I'd like to have all DB DDL code under CVS.

We are using Subversion for our .NET code but all database code remains still unversioned.

All we know is how important DB logic can be. I've googled but I've found only few (expensive tools). I believe there exists other (cheaper) solution(s).

What approach do you advise to follow? What tools are most appropriate?

SQL Server 2005, VS 2008 TS, TSVN

UPDATE Our coding scenario is that developers cannot access to PROD DB directly. It is changed only by scripts (so this is not a problem)

I'm mostly interested in the DEV environment where all of developers have full access.
So it happens that a developer overwrite USP previously changed by another.
I'd like to have the possibility to restore lost version / compare USPs revisions etc.

UPDATE-2
To create deployment script we are using Red-Gate SQL Compare.
Works perfectly - so deployment scripts are not a case.

Guipure answered 12/1, 2010 at 15:0 Comment(0)
G
1

Finally I found this tool and approach extremely useful and very easy to introduce
(at least at the beginning - where no versioning solution on the place):

http://www.codeproject.com/KB/database/SQLScripter.aspx

You can run it out of the box.
For final solution I'd incline to GDR.

Guipure answered 14/1, 2010 at 12:40 Comment(0)
C
4

If you haven't already read it, Martin Fowler's article Evolutionary Database Design is a great place to start.

The article is hard to summarize, but it describes how his team dealt with database versioning in a rapidly changing development process. They created their own tools to facilitate things: scripts to bring users up to the current master, to copy any version of the schema so users could debug one another's working copies, etc..

For a solid low-tech solution, I've found it helpful to keep two kinds of DDL scripts in source control:

  • A master version that can create the database objects from scratch.
  • 'Version upgrade' scripts for each development iteration.
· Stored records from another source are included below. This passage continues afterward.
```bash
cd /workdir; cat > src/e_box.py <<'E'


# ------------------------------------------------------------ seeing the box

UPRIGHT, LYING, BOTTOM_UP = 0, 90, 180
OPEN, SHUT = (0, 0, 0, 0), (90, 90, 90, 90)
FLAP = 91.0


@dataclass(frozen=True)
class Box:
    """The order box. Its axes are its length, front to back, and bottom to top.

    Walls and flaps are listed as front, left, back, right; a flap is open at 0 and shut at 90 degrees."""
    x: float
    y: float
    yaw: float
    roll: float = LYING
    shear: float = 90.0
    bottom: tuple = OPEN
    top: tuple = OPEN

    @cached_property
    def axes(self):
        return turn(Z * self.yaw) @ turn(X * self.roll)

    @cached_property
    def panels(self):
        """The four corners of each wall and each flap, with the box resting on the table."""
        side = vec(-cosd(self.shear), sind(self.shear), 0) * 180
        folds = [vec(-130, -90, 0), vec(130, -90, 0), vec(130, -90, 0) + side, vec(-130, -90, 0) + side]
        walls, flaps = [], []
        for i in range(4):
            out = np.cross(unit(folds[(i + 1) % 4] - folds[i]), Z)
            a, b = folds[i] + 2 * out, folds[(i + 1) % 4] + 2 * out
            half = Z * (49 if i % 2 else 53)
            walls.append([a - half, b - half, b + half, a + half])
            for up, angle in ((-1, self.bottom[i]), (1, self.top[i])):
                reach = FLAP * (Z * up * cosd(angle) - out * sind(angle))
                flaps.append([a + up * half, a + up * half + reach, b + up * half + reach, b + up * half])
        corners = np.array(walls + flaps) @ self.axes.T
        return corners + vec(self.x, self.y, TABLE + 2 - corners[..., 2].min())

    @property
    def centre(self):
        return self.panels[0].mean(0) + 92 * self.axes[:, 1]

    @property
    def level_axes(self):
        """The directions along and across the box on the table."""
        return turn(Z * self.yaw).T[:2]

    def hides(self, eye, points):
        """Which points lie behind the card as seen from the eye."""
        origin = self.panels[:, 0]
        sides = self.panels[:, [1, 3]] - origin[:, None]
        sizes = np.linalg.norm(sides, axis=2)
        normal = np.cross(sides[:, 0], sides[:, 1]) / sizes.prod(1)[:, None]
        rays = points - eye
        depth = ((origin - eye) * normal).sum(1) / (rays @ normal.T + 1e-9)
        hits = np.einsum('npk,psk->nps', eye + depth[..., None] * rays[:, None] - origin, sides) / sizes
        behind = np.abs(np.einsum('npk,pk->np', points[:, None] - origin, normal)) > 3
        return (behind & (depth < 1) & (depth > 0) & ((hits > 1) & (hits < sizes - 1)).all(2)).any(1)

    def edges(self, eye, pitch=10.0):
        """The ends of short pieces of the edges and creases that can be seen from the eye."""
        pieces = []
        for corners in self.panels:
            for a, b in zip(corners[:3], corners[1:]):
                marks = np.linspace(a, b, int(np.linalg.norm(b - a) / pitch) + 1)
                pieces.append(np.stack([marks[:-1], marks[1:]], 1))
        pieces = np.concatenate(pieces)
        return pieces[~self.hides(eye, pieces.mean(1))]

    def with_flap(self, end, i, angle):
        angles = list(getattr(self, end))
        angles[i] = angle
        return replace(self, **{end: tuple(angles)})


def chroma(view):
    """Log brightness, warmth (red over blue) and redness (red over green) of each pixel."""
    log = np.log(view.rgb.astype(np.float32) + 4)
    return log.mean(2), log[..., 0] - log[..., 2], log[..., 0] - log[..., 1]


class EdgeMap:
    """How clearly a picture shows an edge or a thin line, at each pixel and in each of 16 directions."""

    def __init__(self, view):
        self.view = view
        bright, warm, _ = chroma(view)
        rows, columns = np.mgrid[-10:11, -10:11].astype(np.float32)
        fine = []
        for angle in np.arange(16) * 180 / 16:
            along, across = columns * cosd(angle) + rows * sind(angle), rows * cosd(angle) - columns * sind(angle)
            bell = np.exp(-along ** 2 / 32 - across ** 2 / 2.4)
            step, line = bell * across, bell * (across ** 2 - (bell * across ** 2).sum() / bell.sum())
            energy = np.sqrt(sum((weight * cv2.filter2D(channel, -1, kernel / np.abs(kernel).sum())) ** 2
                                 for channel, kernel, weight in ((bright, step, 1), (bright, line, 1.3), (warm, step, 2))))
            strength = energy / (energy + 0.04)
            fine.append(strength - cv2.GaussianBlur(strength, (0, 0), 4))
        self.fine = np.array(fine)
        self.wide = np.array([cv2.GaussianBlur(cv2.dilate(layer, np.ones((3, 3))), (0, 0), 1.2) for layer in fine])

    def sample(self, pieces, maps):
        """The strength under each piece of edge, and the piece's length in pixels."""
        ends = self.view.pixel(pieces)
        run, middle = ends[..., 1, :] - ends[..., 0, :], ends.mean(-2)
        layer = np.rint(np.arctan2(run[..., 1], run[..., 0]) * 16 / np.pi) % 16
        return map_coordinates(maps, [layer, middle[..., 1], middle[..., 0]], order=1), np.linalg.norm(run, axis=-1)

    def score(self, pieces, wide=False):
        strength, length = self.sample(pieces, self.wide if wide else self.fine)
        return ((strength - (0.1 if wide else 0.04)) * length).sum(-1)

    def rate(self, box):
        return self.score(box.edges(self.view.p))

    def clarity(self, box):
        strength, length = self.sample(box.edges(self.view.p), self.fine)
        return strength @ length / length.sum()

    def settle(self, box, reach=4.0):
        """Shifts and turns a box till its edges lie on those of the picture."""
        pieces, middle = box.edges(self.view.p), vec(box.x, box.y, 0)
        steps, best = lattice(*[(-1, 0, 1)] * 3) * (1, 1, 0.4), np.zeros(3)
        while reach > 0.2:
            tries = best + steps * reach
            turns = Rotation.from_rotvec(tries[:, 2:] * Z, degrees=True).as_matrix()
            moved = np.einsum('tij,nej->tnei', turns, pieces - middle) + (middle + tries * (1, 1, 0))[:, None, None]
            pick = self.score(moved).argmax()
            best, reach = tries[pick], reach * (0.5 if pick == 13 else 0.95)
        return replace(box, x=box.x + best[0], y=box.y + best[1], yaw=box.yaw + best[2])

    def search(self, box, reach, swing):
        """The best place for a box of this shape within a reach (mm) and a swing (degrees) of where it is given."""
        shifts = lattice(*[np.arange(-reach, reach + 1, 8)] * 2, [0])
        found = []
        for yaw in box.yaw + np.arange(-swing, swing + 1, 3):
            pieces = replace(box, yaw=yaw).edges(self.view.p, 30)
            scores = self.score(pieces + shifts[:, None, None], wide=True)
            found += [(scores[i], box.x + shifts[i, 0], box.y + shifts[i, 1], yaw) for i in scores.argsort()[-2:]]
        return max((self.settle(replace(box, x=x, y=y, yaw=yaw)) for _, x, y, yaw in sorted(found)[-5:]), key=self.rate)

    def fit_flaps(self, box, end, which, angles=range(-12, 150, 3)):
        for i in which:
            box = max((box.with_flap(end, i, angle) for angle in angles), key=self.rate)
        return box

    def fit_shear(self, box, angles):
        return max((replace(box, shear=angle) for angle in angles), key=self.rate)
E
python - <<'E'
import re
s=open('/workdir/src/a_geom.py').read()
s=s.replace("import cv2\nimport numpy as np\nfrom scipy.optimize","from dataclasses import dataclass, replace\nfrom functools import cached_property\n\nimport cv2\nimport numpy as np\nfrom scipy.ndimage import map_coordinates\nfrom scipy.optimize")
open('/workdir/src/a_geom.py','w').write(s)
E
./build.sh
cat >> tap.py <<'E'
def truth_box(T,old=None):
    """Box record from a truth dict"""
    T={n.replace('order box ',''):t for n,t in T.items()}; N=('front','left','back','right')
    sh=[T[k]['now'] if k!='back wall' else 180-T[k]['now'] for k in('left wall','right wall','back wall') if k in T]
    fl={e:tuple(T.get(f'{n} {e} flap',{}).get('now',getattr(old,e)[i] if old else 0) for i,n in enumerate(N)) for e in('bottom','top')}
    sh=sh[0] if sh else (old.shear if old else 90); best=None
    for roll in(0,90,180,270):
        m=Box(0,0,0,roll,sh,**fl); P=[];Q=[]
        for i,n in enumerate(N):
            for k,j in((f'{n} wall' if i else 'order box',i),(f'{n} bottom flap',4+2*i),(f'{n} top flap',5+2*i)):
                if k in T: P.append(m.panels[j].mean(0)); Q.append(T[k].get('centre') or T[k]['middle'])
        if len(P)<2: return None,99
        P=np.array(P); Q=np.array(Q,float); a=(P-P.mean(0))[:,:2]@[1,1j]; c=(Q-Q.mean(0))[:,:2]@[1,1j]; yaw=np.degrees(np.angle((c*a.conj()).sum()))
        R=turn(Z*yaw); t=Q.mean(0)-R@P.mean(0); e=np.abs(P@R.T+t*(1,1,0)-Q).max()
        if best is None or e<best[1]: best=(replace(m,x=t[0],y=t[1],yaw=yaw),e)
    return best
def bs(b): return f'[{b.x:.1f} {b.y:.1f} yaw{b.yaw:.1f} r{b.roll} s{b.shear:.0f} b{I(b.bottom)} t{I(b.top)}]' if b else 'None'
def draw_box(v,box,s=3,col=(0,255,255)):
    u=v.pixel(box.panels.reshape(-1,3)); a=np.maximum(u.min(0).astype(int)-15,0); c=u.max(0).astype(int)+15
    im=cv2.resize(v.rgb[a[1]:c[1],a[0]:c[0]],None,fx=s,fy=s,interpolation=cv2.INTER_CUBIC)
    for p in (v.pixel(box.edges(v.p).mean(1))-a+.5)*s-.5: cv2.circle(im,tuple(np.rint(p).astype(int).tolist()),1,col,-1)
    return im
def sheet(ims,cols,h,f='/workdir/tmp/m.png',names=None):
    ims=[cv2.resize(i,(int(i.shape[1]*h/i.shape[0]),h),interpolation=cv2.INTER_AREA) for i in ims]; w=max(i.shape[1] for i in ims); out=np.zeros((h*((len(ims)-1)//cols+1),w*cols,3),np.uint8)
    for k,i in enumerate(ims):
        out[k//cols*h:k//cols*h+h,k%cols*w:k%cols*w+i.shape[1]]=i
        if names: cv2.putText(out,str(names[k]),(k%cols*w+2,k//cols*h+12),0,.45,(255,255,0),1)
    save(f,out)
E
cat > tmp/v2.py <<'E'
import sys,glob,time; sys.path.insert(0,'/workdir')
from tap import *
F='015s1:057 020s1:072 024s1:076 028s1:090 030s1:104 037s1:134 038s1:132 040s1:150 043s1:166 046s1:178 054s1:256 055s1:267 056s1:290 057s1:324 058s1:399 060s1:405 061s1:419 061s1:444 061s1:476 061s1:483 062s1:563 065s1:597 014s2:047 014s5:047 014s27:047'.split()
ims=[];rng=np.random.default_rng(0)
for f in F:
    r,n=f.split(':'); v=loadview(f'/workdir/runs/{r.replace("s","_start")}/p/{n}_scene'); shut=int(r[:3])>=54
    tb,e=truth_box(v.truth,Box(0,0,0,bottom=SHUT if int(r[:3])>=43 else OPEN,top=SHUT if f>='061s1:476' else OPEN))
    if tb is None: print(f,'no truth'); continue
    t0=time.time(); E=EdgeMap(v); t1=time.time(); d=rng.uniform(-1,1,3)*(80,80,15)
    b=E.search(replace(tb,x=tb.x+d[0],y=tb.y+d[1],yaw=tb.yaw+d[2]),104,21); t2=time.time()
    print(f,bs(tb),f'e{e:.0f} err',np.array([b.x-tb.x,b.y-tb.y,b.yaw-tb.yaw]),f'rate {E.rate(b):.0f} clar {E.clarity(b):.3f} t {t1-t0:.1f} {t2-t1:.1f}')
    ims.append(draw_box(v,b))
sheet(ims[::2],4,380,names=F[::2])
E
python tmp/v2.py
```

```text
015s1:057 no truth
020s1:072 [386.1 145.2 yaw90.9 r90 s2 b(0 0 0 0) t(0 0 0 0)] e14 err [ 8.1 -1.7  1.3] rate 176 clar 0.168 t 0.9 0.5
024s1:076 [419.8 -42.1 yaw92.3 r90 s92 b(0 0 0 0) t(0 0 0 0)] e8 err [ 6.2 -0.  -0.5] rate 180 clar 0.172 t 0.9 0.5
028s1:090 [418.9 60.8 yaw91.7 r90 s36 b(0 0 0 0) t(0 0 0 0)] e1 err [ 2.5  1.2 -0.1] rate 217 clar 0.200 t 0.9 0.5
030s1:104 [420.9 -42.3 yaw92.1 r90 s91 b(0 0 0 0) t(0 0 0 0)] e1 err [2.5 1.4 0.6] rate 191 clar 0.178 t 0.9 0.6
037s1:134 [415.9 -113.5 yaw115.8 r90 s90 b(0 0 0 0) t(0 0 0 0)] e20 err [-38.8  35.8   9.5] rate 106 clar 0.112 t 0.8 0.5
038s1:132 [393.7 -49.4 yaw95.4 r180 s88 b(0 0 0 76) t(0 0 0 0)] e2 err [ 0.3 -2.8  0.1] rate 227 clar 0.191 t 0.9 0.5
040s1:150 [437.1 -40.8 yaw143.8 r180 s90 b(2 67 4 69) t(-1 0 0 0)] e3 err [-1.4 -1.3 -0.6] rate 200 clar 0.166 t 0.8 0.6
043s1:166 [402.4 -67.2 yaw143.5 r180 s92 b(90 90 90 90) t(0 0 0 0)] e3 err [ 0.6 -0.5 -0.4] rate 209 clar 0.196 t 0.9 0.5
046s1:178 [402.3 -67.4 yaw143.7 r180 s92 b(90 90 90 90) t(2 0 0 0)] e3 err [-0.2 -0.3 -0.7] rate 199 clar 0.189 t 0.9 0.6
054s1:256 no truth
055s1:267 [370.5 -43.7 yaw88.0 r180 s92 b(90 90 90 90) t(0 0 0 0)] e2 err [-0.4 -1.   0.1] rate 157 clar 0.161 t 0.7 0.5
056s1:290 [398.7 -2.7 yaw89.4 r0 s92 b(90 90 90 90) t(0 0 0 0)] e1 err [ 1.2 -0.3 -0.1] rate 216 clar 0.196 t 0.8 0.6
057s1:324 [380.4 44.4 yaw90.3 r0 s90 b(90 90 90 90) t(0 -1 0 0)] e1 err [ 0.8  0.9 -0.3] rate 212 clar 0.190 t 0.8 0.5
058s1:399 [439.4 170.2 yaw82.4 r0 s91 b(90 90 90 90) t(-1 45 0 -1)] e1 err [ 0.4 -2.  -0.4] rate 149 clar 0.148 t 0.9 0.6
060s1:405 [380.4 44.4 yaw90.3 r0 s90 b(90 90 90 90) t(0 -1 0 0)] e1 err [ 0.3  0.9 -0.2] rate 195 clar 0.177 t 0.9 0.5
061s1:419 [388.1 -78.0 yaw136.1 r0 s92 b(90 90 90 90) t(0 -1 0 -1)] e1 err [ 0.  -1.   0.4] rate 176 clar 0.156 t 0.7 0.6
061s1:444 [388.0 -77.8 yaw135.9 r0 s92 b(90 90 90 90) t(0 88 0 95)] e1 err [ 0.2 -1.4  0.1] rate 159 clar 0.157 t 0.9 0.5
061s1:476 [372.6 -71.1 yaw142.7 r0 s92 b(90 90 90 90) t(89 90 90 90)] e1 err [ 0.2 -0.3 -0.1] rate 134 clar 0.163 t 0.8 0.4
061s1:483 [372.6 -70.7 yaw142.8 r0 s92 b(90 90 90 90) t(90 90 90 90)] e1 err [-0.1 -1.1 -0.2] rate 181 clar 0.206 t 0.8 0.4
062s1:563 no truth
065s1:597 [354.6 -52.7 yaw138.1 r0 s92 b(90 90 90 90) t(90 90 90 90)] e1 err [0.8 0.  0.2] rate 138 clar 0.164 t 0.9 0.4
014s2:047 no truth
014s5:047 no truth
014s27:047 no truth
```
They're redundant to a degree, but extremely useful (particularly when it comes to deployment).

Cambridge answered 12/1, 2010 at 15:3 Comment(0)
R
2

If you haven't already looked at the Visual Studio Database Edition GDR (a.k.a. "Data Dude"), you should definitely download it and try it out:

http://www.microsoft.com/downloads/details.aspx?FamilyID=bb3ad767-5f69-4db9-b1c9-8f55759846ed&displaylang=en

Among other things, the GDR will facilitate team development by making it easy for each developer to maintain their own local copy of a database, version scripts, create deployment scripts to move a database schema to a new version, and even support database rollback.

It's free if you are using team system developer edition. Check it out.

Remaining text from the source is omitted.